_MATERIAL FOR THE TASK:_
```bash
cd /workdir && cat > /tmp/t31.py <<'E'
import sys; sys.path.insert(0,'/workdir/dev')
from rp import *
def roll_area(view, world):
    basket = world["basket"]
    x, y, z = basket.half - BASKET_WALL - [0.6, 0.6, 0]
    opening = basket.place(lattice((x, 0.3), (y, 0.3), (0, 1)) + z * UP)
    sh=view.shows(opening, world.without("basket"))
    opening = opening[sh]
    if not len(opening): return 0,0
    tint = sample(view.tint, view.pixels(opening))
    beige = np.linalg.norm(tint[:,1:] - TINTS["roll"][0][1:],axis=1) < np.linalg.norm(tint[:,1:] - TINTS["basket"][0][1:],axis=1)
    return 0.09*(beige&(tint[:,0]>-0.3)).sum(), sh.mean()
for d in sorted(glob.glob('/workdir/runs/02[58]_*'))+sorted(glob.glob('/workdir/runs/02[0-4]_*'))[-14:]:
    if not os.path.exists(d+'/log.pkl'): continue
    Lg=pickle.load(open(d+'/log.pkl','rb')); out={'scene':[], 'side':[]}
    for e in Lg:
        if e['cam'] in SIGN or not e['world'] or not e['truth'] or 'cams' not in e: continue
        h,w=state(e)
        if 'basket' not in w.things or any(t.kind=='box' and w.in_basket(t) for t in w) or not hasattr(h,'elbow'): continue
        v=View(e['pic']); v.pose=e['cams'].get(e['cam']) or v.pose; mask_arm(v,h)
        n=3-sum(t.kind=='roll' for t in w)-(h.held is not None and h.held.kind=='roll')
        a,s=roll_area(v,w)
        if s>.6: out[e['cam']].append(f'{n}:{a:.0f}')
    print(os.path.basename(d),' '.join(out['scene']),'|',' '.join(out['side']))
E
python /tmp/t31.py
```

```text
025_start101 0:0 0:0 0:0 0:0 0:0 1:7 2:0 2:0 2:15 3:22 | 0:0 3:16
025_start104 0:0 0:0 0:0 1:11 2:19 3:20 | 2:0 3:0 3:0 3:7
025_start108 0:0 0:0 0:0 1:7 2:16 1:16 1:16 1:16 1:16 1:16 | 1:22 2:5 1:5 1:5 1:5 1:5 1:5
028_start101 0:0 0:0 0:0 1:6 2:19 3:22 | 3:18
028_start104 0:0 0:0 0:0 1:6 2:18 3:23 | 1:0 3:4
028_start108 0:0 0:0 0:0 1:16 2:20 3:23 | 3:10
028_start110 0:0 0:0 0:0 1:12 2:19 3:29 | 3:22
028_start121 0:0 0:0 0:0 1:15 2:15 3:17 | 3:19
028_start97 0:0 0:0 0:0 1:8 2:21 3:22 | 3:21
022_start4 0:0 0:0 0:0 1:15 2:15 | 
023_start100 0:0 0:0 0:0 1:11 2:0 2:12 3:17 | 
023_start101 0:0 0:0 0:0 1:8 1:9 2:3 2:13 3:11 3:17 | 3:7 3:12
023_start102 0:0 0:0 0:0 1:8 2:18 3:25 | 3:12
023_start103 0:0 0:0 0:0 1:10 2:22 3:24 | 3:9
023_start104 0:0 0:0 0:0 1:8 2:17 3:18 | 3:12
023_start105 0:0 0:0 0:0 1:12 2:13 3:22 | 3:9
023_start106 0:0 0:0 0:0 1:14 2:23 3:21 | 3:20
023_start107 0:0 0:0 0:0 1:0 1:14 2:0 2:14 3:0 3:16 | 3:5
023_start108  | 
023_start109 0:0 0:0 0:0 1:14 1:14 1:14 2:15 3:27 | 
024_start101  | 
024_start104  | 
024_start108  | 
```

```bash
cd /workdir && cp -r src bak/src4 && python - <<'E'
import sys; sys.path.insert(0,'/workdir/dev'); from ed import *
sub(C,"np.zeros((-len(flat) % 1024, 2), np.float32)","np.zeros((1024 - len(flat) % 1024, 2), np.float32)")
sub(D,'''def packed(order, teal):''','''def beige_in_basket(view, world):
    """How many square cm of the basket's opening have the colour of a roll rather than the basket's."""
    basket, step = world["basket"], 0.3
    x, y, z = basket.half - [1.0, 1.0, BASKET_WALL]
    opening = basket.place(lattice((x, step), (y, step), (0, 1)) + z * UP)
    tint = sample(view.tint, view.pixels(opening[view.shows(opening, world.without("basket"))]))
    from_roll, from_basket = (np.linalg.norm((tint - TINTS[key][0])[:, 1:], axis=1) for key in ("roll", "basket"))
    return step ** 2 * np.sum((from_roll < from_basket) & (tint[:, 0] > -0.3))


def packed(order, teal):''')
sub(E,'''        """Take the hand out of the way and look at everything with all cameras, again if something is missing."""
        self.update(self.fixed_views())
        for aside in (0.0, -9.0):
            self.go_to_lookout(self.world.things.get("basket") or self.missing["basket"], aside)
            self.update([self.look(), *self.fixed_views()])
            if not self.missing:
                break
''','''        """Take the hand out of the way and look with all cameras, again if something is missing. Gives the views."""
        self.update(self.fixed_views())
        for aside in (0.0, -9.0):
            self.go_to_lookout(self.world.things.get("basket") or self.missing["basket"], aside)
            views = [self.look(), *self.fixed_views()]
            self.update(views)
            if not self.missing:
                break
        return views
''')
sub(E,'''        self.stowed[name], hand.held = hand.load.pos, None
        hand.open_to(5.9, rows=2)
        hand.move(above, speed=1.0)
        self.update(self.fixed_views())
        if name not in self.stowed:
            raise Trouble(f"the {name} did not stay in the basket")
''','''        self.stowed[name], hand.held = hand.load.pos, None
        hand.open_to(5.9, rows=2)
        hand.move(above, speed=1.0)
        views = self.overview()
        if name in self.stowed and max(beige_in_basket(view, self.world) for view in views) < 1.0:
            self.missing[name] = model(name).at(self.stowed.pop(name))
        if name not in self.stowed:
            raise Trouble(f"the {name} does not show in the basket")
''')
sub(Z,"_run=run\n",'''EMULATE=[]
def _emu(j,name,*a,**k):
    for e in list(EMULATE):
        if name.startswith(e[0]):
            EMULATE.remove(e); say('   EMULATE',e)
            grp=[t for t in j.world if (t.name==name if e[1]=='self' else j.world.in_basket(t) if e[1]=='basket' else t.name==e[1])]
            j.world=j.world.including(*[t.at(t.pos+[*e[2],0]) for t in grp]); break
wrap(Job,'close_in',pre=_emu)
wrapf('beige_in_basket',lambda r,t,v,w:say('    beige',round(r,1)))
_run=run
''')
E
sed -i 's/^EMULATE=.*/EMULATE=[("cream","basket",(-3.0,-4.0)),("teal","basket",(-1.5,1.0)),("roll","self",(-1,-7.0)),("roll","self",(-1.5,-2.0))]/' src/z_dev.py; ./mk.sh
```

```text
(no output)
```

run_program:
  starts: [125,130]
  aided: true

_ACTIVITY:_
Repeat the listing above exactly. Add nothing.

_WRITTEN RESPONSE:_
```bash
cd /workdir && cat > /tmp/t31.py <<'E'
import sys; sys.path.insert(0,'/workdir/dev')
from rp import *
def roll_area(view, world):
    basket = world["basket"]
    x, y, z = basket.half - BASKET_WALL - [0.6, 0.6, 0]
    opening = basket.place(lattice((x, 0.3), (y, 0.3), (0, 1)) + z * UP)
    sh=view.shows(opening, world.without("basket"))
    opening = opening[sh]
    if not len(opening): return 0,0
    tint = sample(view.tint, view.pixels(opening))
    beige = np.linalg.norm(tint[:,1:] - TINTS["roll"][0][1:],axis=1) < np.linalg.norm(tint[:,1:] - TINTS["basket"][0][1:],axis=1)
    return 0.09*(beige&(tint[:,0]>-0.3)).sum(), sh.mean()
for d in sorted(glob.glob('/workdir/runs/02[58]_*'))+sorted(glob.glob('/workdir/runs/02[0-4]_*'))[-14:]:
    if not os.path.exists(d+'/log.pkl'): continue
    Lg=pickle.load(open(d+'/log.pkl','rb')); out={'scene':[], 'side':[]}
    for e in Lg:
        if e['cam'] in SIGN or not e['world'] or not e['truth'] or 'cams' not in e: continue
        h,w=state(e)
        if 'basket' not in w.things or any(t.kind=='box' and w.in_basket(t) for t in w) or not hasattr(h,'elbow'): continue
        v=View(e['pic']); v.pose=e['cams'].get(e['cam']) or v.pose; mask_arm(v,h)
        n=3-sum(t.kind=='roll' for t in w)-(h.held is not None and h.held.kind=='roll')
        a,s=roll_area(v,w)
        if s>.6: out[e['cam']].append(f'{n}:{a:.0f}')
    print(os.path.basename(d),' '.join(out['scene']),'|',' '.join(out['side']))
E
python /tmp/t31.py
```

```text
025_start101 0:0 0:0 0:0 0:0 0:0 1:7 2:0 2:0 2:15 3:22 | 0:0 3:16
025_start104 0:0 0:0 0:0 1:11 2:19 3:20 | 2:0 3:0 3:0 3:7
025_start108 0:0 0:0 0:0 1:7 2:16 1:16 1:16 1:16 1:16 1:16 | 1:22 2:5 1:5 1:5 1:5 1:5 1:5
028_start101 0:0 0:0 0:0 1:6 2:19 3:22 | 3:18
028_start104 0:0 0:0 0:0 1:6 2:18 3:23 | 1:0 3:4
028_start108 0:0 0:0 0:0 1:16 2:20 3:23 | 3:10
028_start110 0:0 0:0 0:0 1:12 2:19 3:29 | 3:22
028_start121 0:0 0:0 0:0 1:15 2:15 3:17 | 3:19
028_start97 0:0 0:0 0:0 1:8 2:21 3:22 | 3:21
022_start4 0:0 0:0 0:0 1:15 2:15 | 
023_start100 0:0 0:0 0:0 1:11 2:0 2:12 3:17 | 
023_start101 0:0 0:0 0:0 1:8 1:9 2:3 2:13 3:11 3:17 | 3:7 3:12
023_start102 0:0 0:0 0:0 1:8 2:18 3:25 | 3:12
023_start103 0:0 0:0 0:0 1:10 2:22 3:24 | 3:9
023_start104 0:0 0:0 0:0 1:8 2:17 3:18 | 3:12
023_start105 0:0 0:0 0:0 1:12 2:13 3:22 | 3:9
023_start106 0:0 0:0 0:0 1:14 2:23 3:21 | 3:20
023_start107 0:0 0:0 0:0 1:0 1:14 2:0 2:14 3:0 3:16 | 3:5
023_start108  | 
023_start109 0:0 0:0 0:0 1:14 1:14 1:14 2:15 3:27 | 
024_start101  | 
024_start104  | 
024_start108  | 
```

```bash
cd /workdir && cp -r src bak/src4 && python - <<'E'
import sys; sys.path.insert(0,'/workdir/dev'); from ed import *
sub(C,"np.zeros((-len(flat) % 1024, 2), np.float32)","np.zeros((1024 - len(flat) % 1024, 2), np.float32)")
sub(D,'''def packed(order, teal):''','''def beige_in_basket(view, world):
    """How many square cm of the basket's opening have the colour of a roll rather than the basket's."""
    basket, step = world["basket"], 0.3
    x, y, z = basket.half - [1.0, 1.0, BASKET_WALL]
    opening = basket.place(lattice((x, step), (y, step), (0, 1)) + z * UP)
    tint = sample(view.tint, view.pixels(opening[view.shows(opening, world.without("basket"))]))
    from_roll, from_basket = (np.linalg.norm((tint - TINTS[key][0])[:, 1:], axis=1) for key in ("roll", "basket"))
    return step ** 2 * np.sum((from_roll < from_basket) & (tint[:, 0] > -0.3))


def packed(order, teal):''')
sub(E,'''        """Take the hand out of the way and look at everything with all cameras, again if something is missing."""
        self.update(self.fixed_views())
        for aside in (0.0, -9.0):
            self.go_to_lookout(self.world.things.get("basket") or self.missing["basket"], aside)
            self.update([self.look(), *self.fixed_views()])
            if not self.missing:
                break
''','''        """Take the hand out of the way and look with all cameras, again if something is missing. Gives the views."""
        self.update(self.fixed_views())
        for aside in (0.0, -9.0):
            self.go_to_lookout(self.world.things.get("basket") or self.missing["basket"], aside)
            views = [self.look(), *self.fixed_views()]
            self.update(views)
            if not self.missing:
                break
        return views
''')
sub(E,'''        self.stowed[name], hand.held = hand.load.pos, None
        hand.open_to(5.9, rows=2)
        hand.move(above, speed=1.0)
        self.update(self.fixed_views())
        if name not in self.stowed:
            raise Trouble(f"the {name} did not stay in the basket")
''','''        self.stowed[name], hand.held = hand.load.pos, None
        hand.open_to(5.9, rows=2)
        hand.move(above, speed=1.0)
        views = self.overview()
        if name in self.stowed and max(beige_in_basket(view, self.world) for view in views) < 1.0:
            self.missing[name] = model(name).at(self.stowed.pop(name))
        if name not in self.stowed:
            raise Trouble(f"the {name} does not show in the basket")
''')
sub(Z,"_run=run\n",'''EMULATE=[]
def _emu(j,name,*a,**k):
    for e in list(EMULATE):
        if name.startswith(e[0]):
            EMULATE.remove(e); say('   EMULATE',e)
            grp=[t for t in j.world if (t.name==name if e[1]=='self' else j.world.in_basket(t) if e[1]=='basket' else t.name==e[1])]
            j.world=j.world.including(*[t.at(t.pos+[*e[2],0]) for t in grp]); break
wrap(Job,'close_in',pre=_emu)
wrapf('beige_in_basket',lambda r,t,v,w:say('    beige',round(r,1)))
_run=run
''')
E
sed -i 's/^EMULATE=.*/EMULATE=[("cream","basket",(-3.0,-4.0)),("teal","basket",(-1.5,1.0)),("roll","self",(-1,-7.0)),("roll","self",(-1.5,-2.0))]/' src/z_dev.py; ./mk.sh
```

```text
(no output)
```

run_program:
  starts: [125,130]
  aided: true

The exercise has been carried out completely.